December 27, 2016 Jurassic Park III 15 Years Later
In the early ’90s, Steven Spielberg blew the world away with his monumental translation of Michael Crichton’s best-selling novel, Jurassic Park. A massive blockbuster hit in 1993, Spielberg literally influenced a new generation to fall in love with dinosaurs through the magic of special effects and CGI. Following up in 1997 with a new story, The Lost World: Jurassic Park saw more big numbers at the box office. Then, it seemed that Jurassic Park’s time had come and gone as the ’90s ended, but in 2001 Jurassic Park III was unleashed onto the world.
With a large gap in between films, Jurassic Park III had been in the making for some time. Initially announced in 1998, by the time it finally saw the light of day three years later, it was almost an afterthought to core fans. While not entirely a children’s film franchise, most of the fanfare in the decade prior came from pre-teen to young teenage kids who were into dinosaurs and Science Fiction related films. By 2001, most were out of high school and entering early adulthood. Thankfully for Universal Pictures, curiosity was peeked in kids of all ages and on July 18th of 2001 many flocked to theaters.
The first film in the series not based on a novel, when it came time for Jurassic Park III to ramp up filming, Spielberg’s plate was already too full so he nominated his friend Joe Johnston (Jumanji 1995, Captain America: The First Avenger 2011). Not an out of the blue decision, Johnston had been chomping at the bit, hoping to direct a film in the Jurassic Park franchise with Spielberg taking a producing credit.
The intention of the new prehistoric vs modern world script was to bring the character of “Dr. Alan Grant” (played by actor Sam Neill: Event Horizon 1997, Alcatraz TV series) back after a one-movie hiatus. After a couple rounds of rewrites, the plot was locked down until filming was just about to start, then Johnston realized the plot’s over-complexity. Ultimately, he made the decision to whittle the plot down to a rescue scenario: Dr. Grant – now infamous for his involvement with the ill-fated Jurassic Park, desperate for funding to continue his dinosaur research – is approached by and tricked into visiting Isla Sorna with a lost child’s parents. Dinosaurs attack, the plane crashes, and you know the rest.

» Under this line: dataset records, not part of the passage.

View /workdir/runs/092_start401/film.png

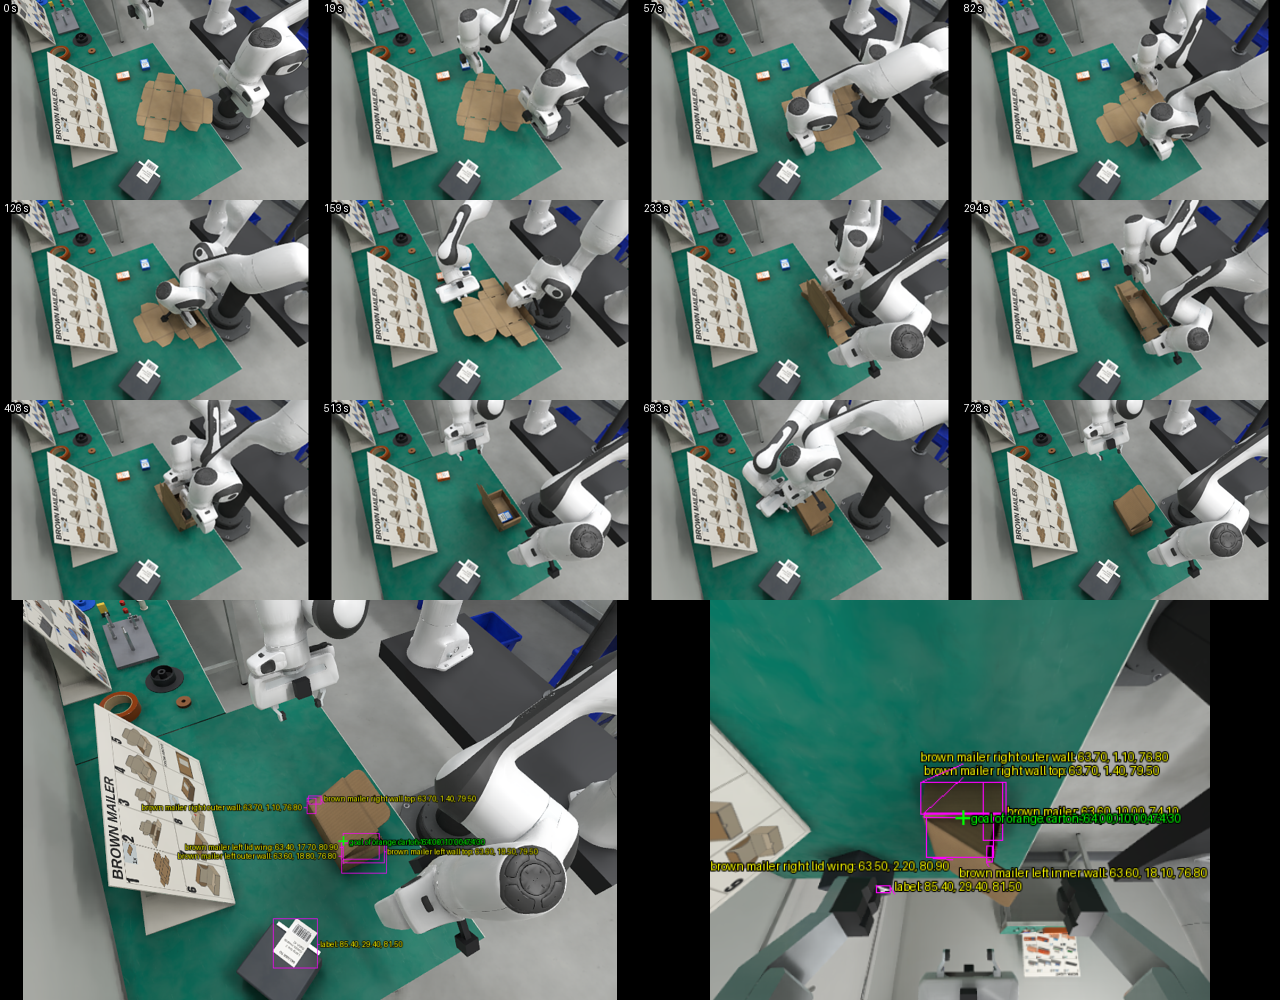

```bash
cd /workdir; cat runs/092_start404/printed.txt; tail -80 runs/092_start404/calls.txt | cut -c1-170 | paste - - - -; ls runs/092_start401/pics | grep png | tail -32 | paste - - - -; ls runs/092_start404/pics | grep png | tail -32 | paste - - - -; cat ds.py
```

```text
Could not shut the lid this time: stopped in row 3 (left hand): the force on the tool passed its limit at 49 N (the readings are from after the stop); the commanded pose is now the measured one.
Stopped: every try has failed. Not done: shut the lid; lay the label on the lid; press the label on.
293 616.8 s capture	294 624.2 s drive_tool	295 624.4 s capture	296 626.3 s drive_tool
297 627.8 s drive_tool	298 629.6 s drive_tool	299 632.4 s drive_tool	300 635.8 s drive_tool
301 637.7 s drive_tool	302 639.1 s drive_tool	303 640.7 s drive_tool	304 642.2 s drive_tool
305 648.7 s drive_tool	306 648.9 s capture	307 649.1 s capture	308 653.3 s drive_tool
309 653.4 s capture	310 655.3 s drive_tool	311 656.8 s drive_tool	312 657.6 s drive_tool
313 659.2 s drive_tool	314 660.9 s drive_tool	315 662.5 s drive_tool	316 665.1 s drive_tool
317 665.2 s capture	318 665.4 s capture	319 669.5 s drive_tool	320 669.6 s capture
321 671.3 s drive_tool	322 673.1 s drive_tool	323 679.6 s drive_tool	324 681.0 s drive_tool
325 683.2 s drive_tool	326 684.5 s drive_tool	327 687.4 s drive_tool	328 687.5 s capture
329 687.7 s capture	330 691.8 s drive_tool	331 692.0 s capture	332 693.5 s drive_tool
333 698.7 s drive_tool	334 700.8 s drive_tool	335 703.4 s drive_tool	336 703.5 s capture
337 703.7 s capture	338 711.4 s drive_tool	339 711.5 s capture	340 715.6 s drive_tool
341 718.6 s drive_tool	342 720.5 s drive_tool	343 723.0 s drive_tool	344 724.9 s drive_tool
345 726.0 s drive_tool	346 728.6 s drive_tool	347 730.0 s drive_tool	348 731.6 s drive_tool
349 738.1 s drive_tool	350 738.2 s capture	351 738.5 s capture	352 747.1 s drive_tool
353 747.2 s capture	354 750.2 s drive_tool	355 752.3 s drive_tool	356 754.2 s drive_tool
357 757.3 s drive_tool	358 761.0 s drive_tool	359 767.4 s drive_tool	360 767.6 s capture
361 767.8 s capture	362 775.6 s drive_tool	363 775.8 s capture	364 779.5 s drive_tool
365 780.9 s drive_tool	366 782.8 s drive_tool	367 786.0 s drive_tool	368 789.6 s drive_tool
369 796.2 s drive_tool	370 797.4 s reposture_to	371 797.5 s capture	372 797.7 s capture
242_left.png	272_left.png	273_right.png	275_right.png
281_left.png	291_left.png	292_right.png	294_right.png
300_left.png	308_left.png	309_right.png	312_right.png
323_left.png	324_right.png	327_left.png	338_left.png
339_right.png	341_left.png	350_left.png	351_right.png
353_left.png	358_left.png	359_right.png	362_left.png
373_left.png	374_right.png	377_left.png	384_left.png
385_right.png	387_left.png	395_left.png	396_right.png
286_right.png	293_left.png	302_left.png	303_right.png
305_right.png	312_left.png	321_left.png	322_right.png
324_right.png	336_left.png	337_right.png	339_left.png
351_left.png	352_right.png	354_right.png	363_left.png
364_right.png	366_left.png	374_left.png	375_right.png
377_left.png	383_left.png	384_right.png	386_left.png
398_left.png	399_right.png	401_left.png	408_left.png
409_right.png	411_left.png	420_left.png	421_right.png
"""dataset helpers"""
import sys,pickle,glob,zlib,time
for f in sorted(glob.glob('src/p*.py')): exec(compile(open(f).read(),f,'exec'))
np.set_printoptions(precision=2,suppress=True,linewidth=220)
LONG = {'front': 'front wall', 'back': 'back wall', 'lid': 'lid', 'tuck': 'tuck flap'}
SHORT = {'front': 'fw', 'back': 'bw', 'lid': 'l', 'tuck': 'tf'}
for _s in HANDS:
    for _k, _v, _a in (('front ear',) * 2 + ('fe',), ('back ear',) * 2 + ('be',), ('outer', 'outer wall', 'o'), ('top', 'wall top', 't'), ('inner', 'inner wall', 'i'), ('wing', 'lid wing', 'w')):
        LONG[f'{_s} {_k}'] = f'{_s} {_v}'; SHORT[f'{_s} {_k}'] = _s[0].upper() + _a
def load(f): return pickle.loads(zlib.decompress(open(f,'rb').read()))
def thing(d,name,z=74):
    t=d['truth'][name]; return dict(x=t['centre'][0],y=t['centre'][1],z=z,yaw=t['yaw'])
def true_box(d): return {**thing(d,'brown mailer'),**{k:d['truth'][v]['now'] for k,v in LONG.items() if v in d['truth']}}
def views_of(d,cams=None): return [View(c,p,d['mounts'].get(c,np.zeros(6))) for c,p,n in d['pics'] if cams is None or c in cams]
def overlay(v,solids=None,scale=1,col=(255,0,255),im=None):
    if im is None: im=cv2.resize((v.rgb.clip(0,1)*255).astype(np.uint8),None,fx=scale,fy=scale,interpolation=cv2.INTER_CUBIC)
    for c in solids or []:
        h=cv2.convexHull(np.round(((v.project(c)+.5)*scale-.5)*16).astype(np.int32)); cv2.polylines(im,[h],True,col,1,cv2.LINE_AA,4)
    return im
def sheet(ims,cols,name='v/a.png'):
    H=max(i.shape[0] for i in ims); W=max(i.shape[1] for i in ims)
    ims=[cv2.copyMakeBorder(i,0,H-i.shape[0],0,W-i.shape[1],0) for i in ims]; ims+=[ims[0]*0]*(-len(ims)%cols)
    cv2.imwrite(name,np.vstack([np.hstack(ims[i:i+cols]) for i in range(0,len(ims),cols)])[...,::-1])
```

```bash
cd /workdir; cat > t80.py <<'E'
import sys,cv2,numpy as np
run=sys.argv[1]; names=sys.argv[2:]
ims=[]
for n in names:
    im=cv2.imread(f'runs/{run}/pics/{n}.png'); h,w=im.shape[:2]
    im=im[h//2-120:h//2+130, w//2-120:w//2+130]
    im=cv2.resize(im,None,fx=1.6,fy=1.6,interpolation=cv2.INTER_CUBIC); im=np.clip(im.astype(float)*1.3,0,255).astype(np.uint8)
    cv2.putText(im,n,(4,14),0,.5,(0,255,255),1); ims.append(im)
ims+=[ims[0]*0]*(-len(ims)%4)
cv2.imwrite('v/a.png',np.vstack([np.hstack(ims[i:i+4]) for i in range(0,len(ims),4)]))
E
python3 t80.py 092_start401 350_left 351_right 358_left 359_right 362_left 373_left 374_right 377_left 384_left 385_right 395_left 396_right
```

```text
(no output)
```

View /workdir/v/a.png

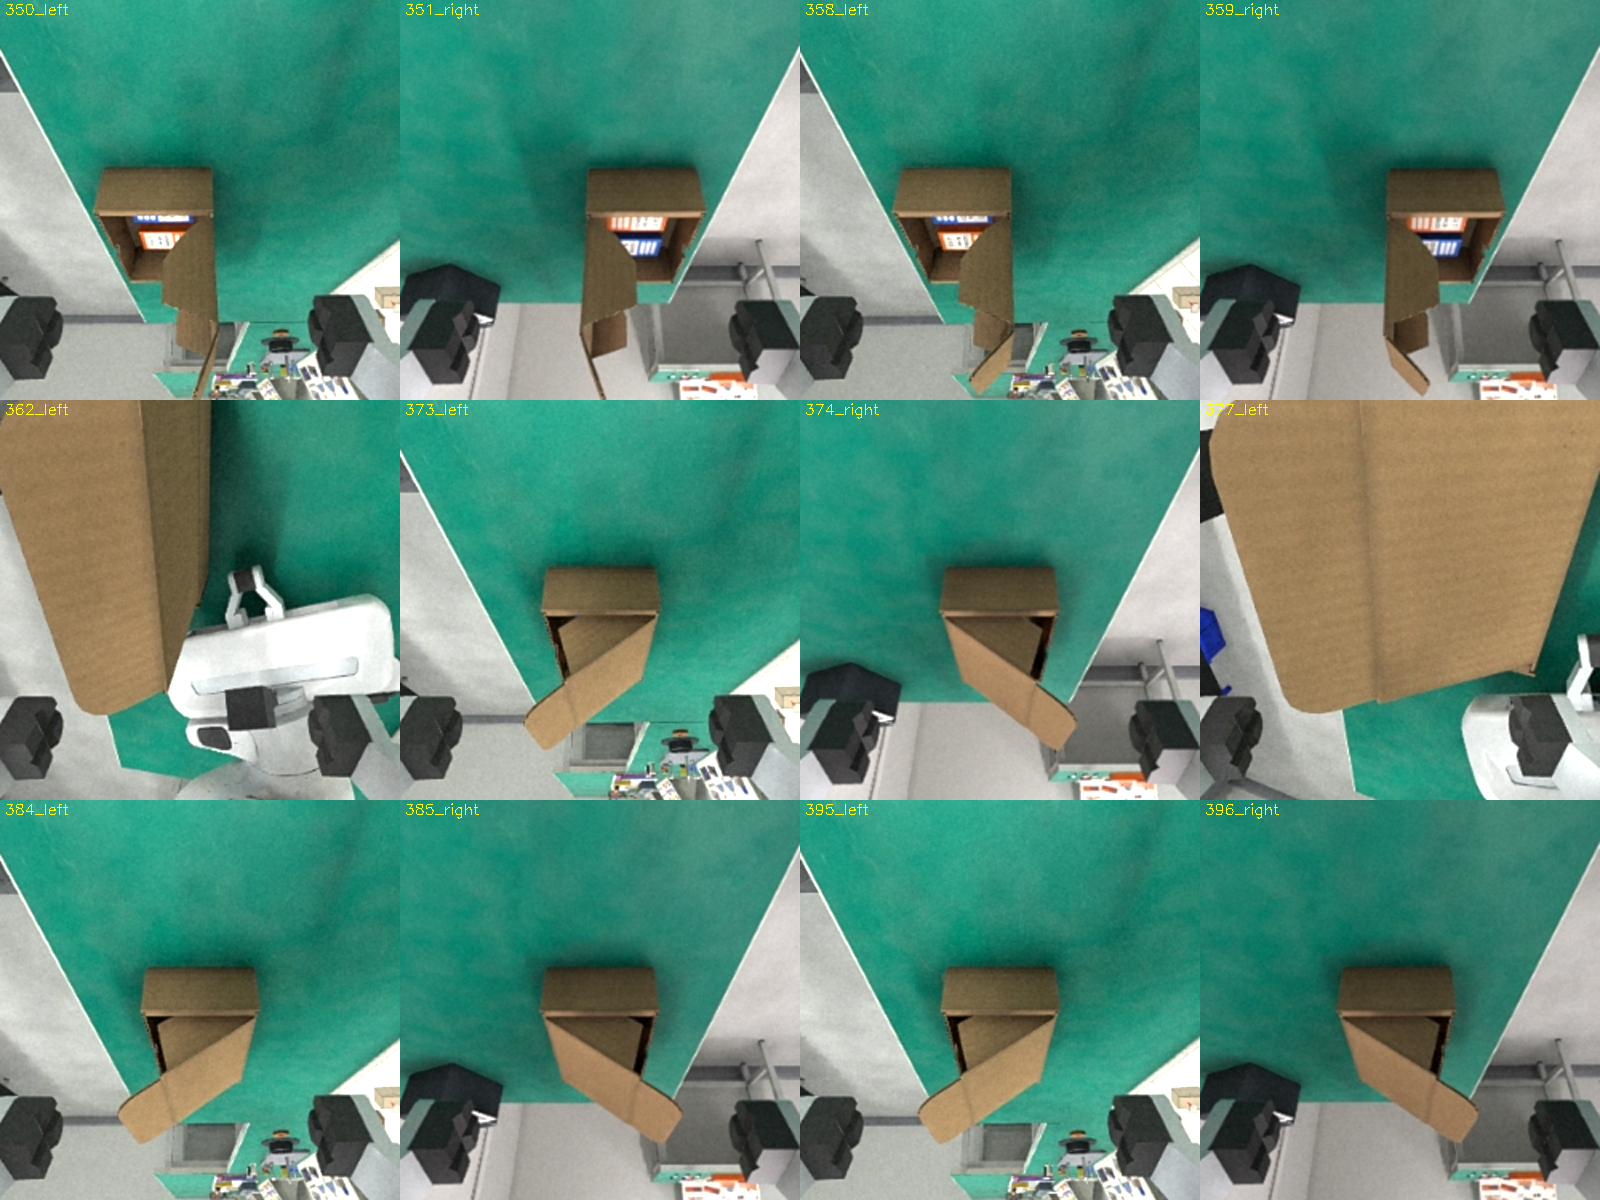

With a solidified plot, the cast had to be assembled next. Neill was already established in the role of “Dr. Grant,” joining him, new actress Téa Leoni (A League of Their Own 1992, Ghost Town 2008) and Actor William H. Macy (Fargo 1996, ER TV series) were cast in the roles as the worried parents. Their merry band of hired mercenaries were played by John Diehl (Miami Vice series, Stargate 1994) and the late Michael Jeter (Sister Act 2: Back in the Habit 1993, The Green Mile 1999).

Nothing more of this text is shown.